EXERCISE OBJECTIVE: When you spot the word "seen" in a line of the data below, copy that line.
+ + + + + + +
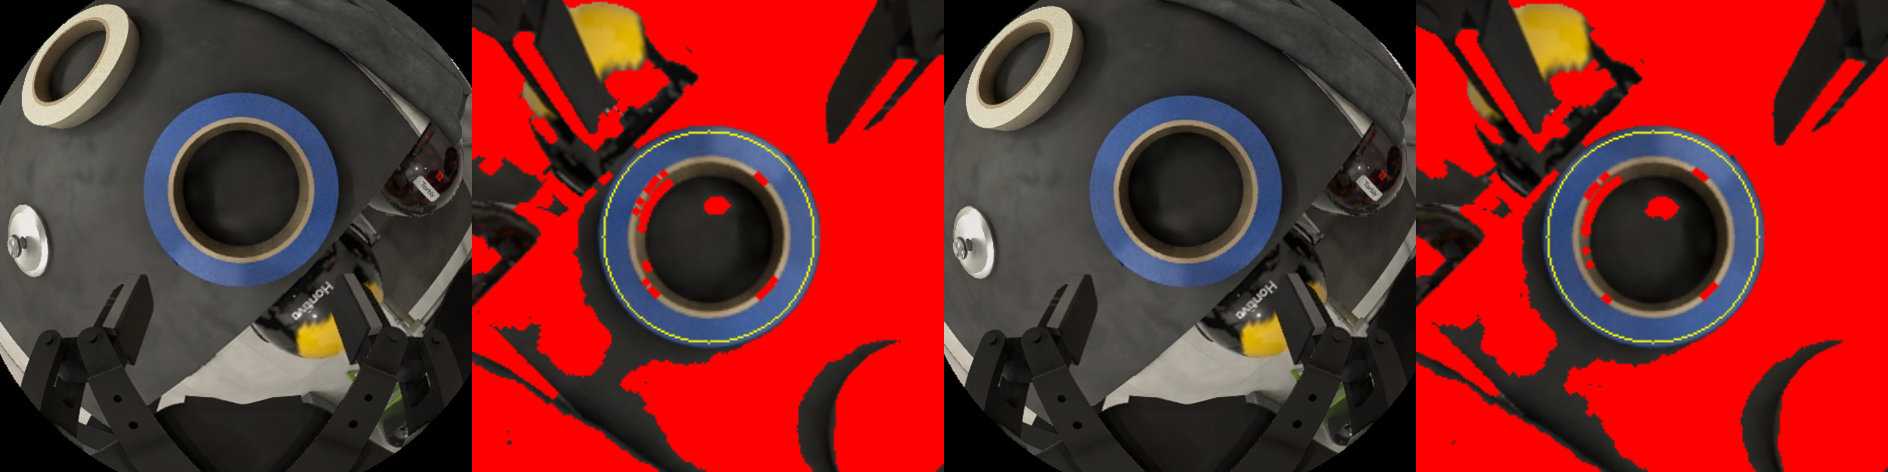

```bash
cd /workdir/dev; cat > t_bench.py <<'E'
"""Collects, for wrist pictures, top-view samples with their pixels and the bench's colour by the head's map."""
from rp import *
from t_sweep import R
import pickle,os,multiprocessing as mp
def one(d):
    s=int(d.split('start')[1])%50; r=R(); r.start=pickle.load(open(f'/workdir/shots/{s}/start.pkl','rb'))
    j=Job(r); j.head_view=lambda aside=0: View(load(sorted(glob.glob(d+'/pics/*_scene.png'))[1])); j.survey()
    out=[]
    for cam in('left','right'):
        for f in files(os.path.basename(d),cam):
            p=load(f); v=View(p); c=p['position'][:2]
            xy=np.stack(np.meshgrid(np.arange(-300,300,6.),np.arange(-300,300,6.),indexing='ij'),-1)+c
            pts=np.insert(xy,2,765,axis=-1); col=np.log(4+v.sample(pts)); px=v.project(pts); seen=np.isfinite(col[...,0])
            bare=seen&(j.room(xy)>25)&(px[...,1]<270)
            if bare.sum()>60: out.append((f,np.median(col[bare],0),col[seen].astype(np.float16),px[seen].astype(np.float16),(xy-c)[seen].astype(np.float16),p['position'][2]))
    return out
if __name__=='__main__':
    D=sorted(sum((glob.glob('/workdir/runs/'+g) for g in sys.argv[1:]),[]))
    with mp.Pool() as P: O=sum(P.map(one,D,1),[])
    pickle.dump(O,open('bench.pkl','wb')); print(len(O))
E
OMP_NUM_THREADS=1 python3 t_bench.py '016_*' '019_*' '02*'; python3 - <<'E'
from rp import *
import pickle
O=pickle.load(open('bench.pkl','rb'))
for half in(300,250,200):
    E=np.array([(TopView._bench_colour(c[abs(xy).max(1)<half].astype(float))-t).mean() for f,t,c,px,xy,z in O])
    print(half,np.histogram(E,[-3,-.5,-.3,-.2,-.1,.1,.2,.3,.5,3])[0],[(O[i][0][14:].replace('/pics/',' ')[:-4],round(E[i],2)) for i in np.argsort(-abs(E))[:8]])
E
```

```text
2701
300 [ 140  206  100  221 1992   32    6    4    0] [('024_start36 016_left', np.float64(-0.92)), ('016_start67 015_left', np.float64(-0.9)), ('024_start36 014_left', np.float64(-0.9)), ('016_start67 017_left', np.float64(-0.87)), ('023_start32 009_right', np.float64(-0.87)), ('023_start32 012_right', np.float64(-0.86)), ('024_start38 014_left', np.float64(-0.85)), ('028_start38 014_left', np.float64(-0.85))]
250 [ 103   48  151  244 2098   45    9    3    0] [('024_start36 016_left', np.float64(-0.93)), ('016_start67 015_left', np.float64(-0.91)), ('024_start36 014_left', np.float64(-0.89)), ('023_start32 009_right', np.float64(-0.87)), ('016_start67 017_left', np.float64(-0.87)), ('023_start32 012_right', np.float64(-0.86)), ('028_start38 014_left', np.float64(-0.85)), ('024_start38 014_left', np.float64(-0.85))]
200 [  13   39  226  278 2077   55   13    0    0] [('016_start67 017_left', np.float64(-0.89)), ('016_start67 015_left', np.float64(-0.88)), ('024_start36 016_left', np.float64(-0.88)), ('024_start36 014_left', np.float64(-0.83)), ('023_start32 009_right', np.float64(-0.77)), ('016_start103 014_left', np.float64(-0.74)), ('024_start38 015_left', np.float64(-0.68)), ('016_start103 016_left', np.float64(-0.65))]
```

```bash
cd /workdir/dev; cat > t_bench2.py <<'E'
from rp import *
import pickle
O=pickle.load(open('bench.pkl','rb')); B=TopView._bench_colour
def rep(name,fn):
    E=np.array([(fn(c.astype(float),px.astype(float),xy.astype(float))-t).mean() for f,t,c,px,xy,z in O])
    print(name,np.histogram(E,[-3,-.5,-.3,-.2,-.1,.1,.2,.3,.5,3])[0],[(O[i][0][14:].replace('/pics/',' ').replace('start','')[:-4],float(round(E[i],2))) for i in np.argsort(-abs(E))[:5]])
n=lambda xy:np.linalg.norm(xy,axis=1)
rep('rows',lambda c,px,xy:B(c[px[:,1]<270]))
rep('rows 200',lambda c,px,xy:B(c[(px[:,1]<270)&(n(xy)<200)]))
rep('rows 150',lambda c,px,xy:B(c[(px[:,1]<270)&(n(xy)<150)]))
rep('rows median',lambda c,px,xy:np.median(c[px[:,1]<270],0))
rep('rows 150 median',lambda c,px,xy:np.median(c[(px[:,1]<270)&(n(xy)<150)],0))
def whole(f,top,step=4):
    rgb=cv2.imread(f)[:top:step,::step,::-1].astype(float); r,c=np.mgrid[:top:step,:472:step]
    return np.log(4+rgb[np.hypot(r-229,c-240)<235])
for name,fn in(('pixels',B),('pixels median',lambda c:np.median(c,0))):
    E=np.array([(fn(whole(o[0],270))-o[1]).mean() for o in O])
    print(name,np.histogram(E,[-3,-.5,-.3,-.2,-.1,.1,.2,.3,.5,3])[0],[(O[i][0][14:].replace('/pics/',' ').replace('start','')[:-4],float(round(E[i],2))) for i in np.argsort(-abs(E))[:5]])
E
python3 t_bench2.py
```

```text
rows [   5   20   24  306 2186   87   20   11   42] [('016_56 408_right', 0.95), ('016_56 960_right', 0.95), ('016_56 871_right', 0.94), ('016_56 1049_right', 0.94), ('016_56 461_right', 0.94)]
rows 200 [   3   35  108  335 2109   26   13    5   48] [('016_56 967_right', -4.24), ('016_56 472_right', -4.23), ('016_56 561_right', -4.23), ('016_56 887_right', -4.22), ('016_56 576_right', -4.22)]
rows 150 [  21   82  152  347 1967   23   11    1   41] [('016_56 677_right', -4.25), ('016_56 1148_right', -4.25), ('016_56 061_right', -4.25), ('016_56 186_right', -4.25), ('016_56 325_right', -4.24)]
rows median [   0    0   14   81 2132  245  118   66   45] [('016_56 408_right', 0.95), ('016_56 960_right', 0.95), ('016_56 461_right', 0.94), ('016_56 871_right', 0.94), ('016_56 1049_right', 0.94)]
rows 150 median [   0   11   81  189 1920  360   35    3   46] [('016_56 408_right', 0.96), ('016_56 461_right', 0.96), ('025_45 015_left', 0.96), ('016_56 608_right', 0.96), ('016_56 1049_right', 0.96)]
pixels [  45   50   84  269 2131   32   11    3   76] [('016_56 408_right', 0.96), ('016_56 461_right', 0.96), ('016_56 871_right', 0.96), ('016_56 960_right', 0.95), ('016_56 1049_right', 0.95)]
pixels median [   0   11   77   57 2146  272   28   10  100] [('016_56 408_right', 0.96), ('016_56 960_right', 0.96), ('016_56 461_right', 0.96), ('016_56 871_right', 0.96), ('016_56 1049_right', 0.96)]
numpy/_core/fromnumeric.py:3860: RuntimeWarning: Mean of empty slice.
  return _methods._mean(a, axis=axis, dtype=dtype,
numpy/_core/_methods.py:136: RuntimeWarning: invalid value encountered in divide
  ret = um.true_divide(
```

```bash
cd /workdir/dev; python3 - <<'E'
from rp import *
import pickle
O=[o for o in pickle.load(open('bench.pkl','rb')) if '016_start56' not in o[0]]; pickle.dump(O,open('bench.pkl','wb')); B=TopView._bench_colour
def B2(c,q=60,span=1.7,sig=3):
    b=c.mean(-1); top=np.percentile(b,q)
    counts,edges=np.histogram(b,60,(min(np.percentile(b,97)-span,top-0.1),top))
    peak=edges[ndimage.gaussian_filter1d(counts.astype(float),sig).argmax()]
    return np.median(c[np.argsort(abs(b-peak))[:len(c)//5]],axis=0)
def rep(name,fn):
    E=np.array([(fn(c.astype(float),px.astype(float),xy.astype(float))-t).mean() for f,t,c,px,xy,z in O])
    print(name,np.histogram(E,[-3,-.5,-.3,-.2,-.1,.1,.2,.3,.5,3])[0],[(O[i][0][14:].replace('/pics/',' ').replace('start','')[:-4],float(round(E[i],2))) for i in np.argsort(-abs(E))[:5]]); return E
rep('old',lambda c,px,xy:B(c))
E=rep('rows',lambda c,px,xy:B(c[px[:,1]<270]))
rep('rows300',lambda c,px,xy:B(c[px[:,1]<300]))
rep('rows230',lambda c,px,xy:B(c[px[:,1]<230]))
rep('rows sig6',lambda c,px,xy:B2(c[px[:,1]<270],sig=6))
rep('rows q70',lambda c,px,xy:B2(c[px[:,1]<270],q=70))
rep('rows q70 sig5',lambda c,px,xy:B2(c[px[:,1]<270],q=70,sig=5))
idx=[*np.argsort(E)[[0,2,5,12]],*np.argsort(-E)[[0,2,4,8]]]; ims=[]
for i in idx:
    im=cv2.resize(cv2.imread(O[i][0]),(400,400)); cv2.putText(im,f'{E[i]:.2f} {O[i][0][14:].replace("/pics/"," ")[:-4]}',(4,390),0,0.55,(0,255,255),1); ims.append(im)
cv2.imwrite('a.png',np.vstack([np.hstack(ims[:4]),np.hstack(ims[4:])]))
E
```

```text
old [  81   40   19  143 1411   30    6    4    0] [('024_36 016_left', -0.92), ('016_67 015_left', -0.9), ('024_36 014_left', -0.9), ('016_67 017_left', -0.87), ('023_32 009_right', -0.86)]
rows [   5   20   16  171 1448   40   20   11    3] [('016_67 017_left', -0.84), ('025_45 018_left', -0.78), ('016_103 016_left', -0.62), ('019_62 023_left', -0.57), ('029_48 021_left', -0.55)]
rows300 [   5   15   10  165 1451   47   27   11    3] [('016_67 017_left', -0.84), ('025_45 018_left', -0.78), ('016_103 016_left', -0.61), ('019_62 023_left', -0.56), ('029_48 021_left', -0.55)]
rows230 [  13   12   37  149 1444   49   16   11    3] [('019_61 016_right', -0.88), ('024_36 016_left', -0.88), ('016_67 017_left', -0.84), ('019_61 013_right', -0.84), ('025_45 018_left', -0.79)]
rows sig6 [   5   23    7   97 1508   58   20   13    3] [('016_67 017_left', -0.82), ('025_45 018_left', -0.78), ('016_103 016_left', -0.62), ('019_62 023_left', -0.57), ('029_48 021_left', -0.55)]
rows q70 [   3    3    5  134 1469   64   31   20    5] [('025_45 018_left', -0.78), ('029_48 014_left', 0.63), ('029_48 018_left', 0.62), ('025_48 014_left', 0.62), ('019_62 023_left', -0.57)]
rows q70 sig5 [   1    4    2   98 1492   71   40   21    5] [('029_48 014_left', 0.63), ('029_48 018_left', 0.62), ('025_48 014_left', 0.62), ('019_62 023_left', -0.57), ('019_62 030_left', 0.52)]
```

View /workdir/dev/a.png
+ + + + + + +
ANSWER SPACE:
            pts=np.insert(xy,2,765,axis=-1); col=np.log(4+v.sample(pts)); px=v.project(pts); seen=np.isfinite(col[...,0])
            bare=seen&(j.room(xy)>25)&(px[...,1]<270)
            if bare.sum()>60: out.append((f,np.median(col[bare],0),col[seen].astype(np.float16),px[seen].astype(np.float16),(xy-c)[seen].astype(np.float16),p['position'][2]))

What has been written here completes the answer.